In this section, we examine the Method of Cylindrical Shells, the final method for finding the volume of a solid of revolution. We can use this method on the same kinds of solids as the Disk Method or the Washer Method; however, with the Disk and Washer Methods, we integrate along the coordinate axis parallel to the axis of revolution. With the Method of Cylindrical Shells, we integrate along the coordinate axis perpendicular to the axis of revolution. The ability to choose which variable of integration we want to use can be a significant advantage with more complicated functions. Also, the specific geometry of the solid sometimes makes the method of using cylindrical shells more appealing than using the Washer Method. In the last part of this section, we review all the methods for finding volumes that we have studied and lay out some guidelines to help you determine which method to use in a given situation.
The Method of Cylindrical Shells
Again, we are working with a solid of revolution. As before, we define a region \(\mathbf{R}\), bounded above by the graph of a function \(y=f(x)\), below by the \(x\)-axis, and on the left and right by the lines \(x=a\) and \(x=b\), respectively, as shown in Figure \(\PageIndex{1}\)(a). We then revolve this region around the \(y\)-axis, as shown in Figure \(\PageIndex{1}\)(b). Note that this is different from what we have done before. Previously, regions defined in terms of functions of \(x\) were revolved around the \(x\)-axis or a line parallel to it.
As we have done many times before, partition the interval \([a,b]\) using a regular partition, \(P=\{x_0,x_1, \ldots ,x_n\}\) and, for \(i=1,2, \ldots ,n\), choose a point \(x^∗_i \in [x_{i−1},x_i]\). Then, construct a rectangle over the interval \([x_{i−1},x_i]\) of height \(f(x^∗_i)\) and width \( \Delta x\). A representative rectangle is shown in Figure \(\PageIndex{2}\)(a). When that rectangle is revolved around the \(y\)-axis, instead of a disk or a washer, we get a cylindrical shell, as shown in Figure \(\PageIndex{2}\).
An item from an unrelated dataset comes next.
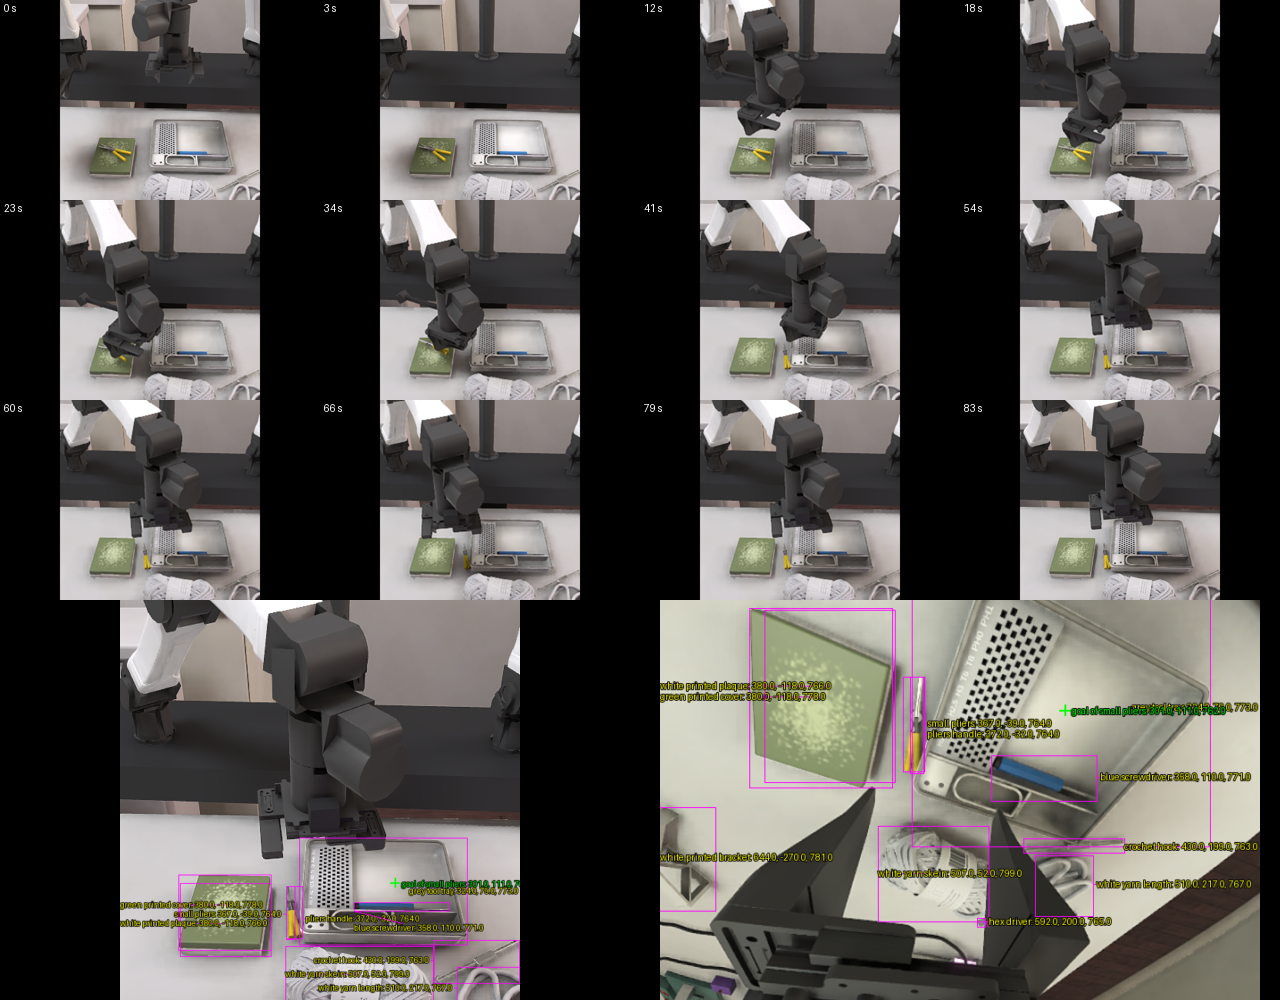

To calculate the volume of this shell, consider Figure \(\PageIndex{3}\).
The shell is a cylinder, so its volume is the cross-sectional area multiplied by the height of the cylinder. The cross-sections are annuli (ring-shaped regions—essentially, circles with a hole in the center), with outer radius \(x_i\) and inner radius \(x_{i−1}\). Thus, the cross-sectional area is \( \pi x^2_i− \pi x^2_{i−1}\). The height of the cylinder is \(f(x^∗_i).\) Then the volume of the shell is
\[ \begin{array}{rcl}
V_{\text{shell}} & = & f(x^∗_i)( \pi \,x^2_{i}− \pi \,x^2_{i−1}) \\
& = & \pi \,f(x^∗_i)(x^2_i−x^2_{i−1}) \\
& = & \pi \,f(x^∗_i)(x_i+x_{i−1})(x_i−x_{i−1}) \\
& = & 2 \pi \,f(x^∗_i)\left(\dfrac {x_i+x_{i−1}}{2}\right)(x_i−x_{i−1}). \\
\end{array} \nonumber\]
Note that \(x_i−x_{i−1}= \Delta x,\) so we have
\[V_{\text{shell}}=2 \pi \,f(x^∗_i)\left(\dfrac {x_i+x_{i−1}}{2}\right)\, \Delta x. \nonumber \]
Furthermore, \(\frac {x_i+x_{i−1}}{2}\) is both the midpoint of the interval \([x_{i−1},x_i]\) and the average radius of the shell, and we can approximate this by \(x^∗_i\). We then have
\[V_{\text{shell}} \approx 2 \pi \,f(x^∗_i)x^∗_i\, \Delta x. \nonumber \]
Another way to think of this is to think of making a vertical cut in the shell and then opening it up to form a flat plate (Figure \(\PageIndex{4}\)).
In reality, the outer radius of the shell is greater than the inner radius, and hence the back edge of the plate would be slightly longer than the front edge of the plate. However, we can approximate the flattened shell by a flat plate of height \(f(x^∗_i)\), width \(2 \pi x^∗_i\), and thickness \( \Delta x\) (Figure \( \PageIndex{4} \)(b)). The volume of the shell, then, is approximately the volume of the flat plate. Multiplying the height, width, and depth of the plate, we get
\[V_{\text{shell}} \approx f(x^∗_i)(2 \pi \,x^∗_i)\, \Delta x, \nonumber \]
which is the same formula we had before.
To calculate the volume of the entire solid, we then add the volumes of all the shells and obtain
\[V \approx \sum_{i=1}^n(2 \pi \,x^∗_i f(x^∗_i)\, \Delta x). \nonumber \]
Here we have another Riemann sum, this time for the function \(2 \pi \,x\,f(x).\) Taking the limit as \(n \to \infty \) gives us
\[V=\lim_{n \to \infty }\sum_{i=1}^n(2 \pi \,x^∗_if(x^∗_i)\, \Delta x)=\int ^b_a(2 \pi \,x\,f(x))\,dx. \nonumber \]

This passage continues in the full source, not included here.